Demystifying the Web: Episode 1 The Journey of a web page from Browser to Screen

Ever wondered why typing any website say my personal one prasunchakra.com into your browser feels so quick, even though it involves a bunch of stuff happening across the world? From DNS servers connecting over the internet to your screen showing the final page, the web is built on many connected technologies.
Let's break it down step by step.

Let's start with the basic exchange between your browser and the server. This is the core of how the web works,it's like a simple back and forth conversation.

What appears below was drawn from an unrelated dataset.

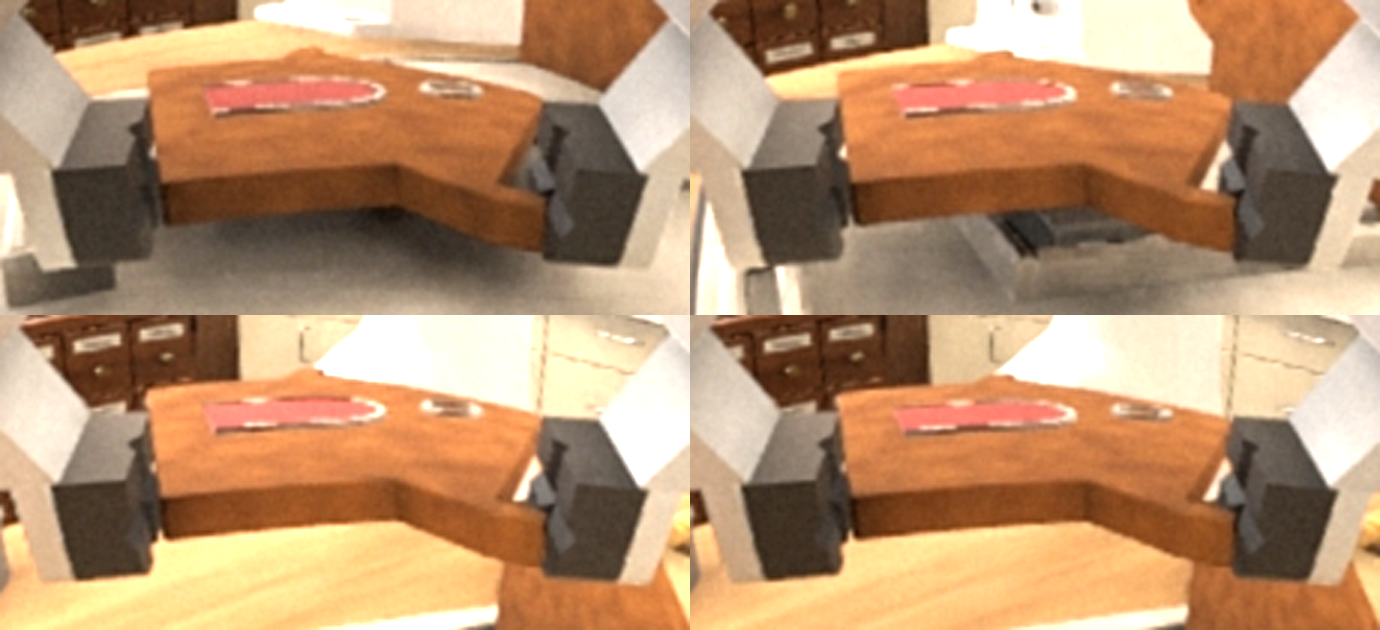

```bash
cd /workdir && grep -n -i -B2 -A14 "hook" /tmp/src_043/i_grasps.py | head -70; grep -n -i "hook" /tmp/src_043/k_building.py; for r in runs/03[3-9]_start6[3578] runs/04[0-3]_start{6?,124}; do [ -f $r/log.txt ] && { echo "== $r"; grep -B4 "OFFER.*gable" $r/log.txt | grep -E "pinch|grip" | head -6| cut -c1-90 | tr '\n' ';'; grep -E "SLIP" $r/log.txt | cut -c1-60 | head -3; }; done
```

• First, the request: When you type prasunchakra.com into your browser and hit Enter, your browser creates an HTTP request message. This is basically your browser saying, "Hey server, send me the main page for prasunchakra.com." It includes details like the URL, what type of data it's expecting (like HTML,CSS,JS), and some headers for things like your browser version or cookies if you've visited before.

• Next, the processing: The server for prasunchakra.com gets this request. It checks the URL, goes into its directories, and pulls out the files needed. For prasunchakra.com, this might mean finding the index.html file, any linked images, or backend scripts if there's dynamic content. The server processes any logic, like running code to generate the page if it's not static.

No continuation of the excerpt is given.